Ветром обдувало, я весь мокрый, и у меня зуб на зуб не попадал. Опанас тычет Григорию: «Если бы за знак закрепить да взять конец на тягу, вывернулись бы и пошли». А Григорий ему: «Шлюпку перекинет, вон какие зыба под берегом лопаются, плыть надо». Опанас злой стоит, и ему ветром бороду треплет, страшный такой. Посмотрел на меня зверем: «Вот оно, кричал тогда, дурак: „В воду, я хоть в воду“, — вот все через тебя. Лезь вот теперь за борт!» Мне так захотелось на берег, и так страшно Опанаса стало, что я сказал: «Я и поплыву, я ничего». Он не слыхал за ветром и заорал на меня: «Ты что еще там?» У меня зубы трясутся, а я все-таки крикнул: «Я на берег»…
С борта
Опанас кричит: «Плыви, плыви!
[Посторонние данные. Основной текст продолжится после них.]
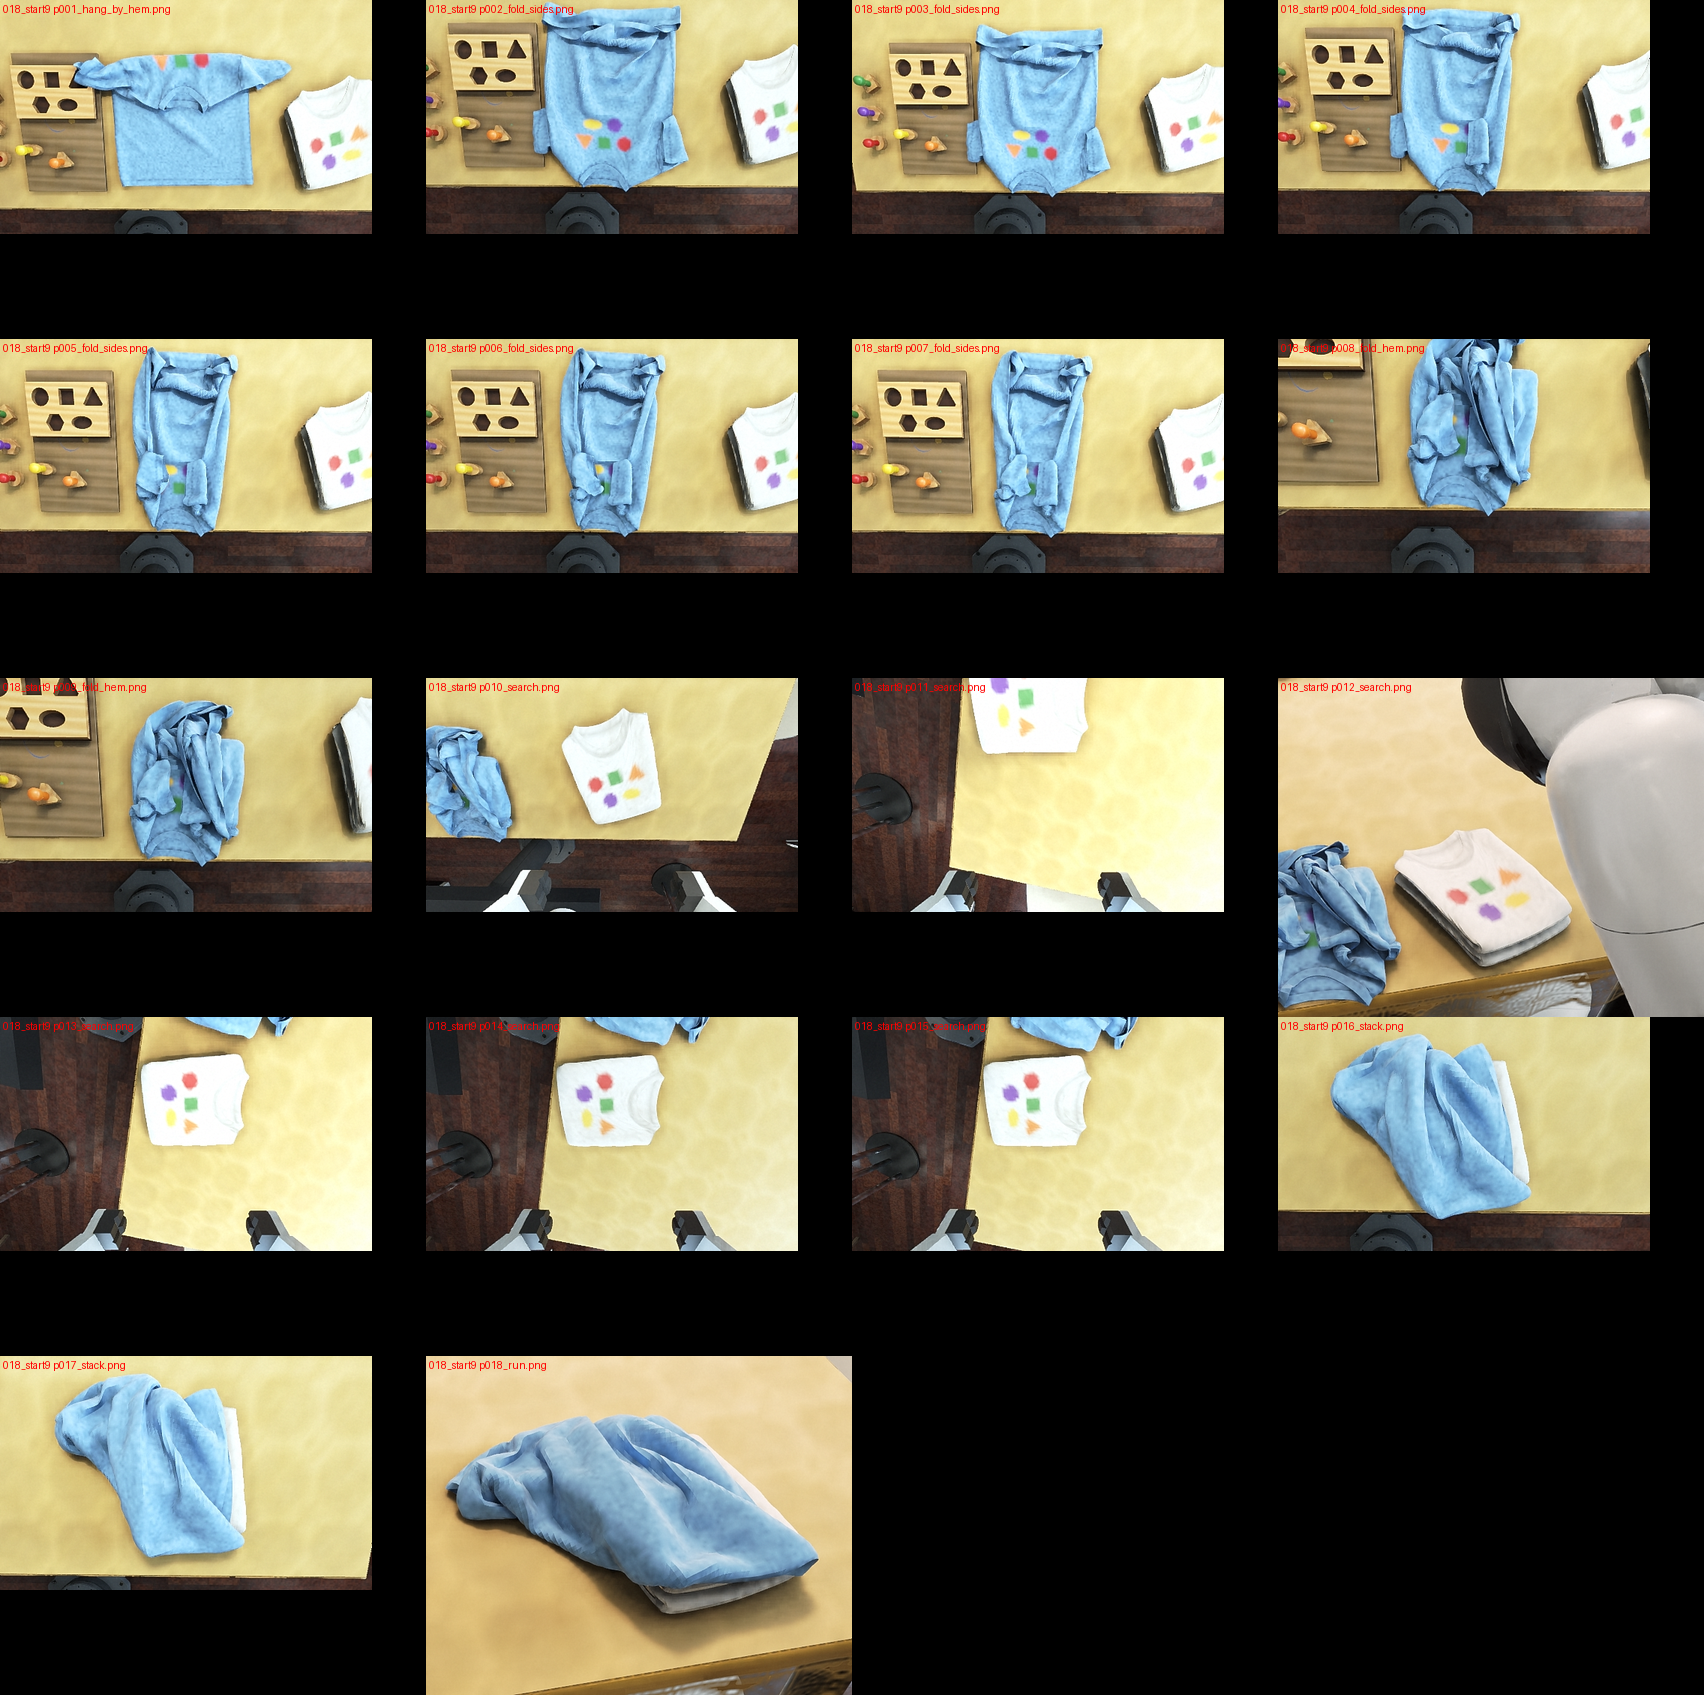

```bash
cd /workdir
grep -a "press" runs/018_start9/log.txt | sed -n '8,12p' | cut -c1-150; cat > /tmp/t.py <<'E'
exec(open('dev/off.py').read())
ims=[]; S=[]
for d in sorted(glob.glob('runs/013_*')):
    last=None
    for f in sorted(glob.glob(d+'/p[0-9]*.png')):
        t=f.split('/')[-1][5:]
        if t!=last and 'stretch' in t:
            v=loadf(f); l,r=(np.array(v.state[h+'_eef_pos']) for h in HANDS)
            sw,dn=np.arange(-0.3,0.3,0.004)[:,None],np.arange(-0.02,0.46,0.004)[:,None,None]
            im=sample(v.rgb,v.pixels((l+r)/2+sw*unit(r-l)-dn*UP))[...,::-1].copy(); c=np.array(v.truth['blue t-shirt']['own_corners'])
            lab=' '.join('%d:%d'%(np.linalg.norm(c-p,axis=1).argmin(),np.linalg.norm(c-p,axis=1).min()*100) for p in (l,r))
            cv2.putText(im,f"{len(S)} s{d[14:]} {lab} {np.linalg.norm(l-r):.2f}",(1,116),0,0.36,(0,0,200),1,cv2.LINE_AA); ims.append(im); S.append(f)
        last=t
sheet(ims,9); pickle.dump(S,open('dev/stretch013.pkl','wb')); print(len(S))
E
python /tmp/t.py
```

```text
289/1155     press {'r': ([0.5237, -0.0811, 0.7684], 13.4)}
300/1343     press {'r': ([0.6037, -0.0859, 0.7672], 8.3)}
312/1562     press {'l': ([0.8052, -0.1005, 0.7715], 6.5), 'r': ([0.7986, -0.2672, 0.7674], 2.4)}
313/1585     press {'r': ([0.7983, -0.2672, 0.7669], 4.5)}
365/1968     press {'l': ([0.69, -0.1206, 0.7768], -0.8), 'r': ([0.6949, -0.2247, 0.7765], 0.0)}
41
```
Возьмешь не знай кого, через тебя все и вышло. Полезай!» Григорий говорит: «Не надо, чтоб мальчик. Я поплыву». А Опанас: «Пусть он, он!» — и прямо зверем: «Звал тебя кто, черта лохматого! Пропадем с тобой, все равно за борт выкину!» Григорий ругался с ним, а я кричу: «Поплыву, сейчас поплыву». Григорий достал доску, привязал меня за грудь к доске. И говорит мне в ухо: «Тебя зыбью аккурат на Джарылгач вынесет, ты спокойно, не теряй силы». Потом набрал целый моток тонкой веревки. «Вот, — говорит, — на этой веревке пускать тебя буду. Будет плохо, назад вытяну. Ты не дрефь! А доплывешь, тяни за эту веревку, мы на ней канат подадим, закрепи за столб, за знак этот, а вывернемся, сойдем с мели, ты канат отвяжи скорей, отдай, сам хватайся за него, мы тебя на нем к себе на судно и вытянем».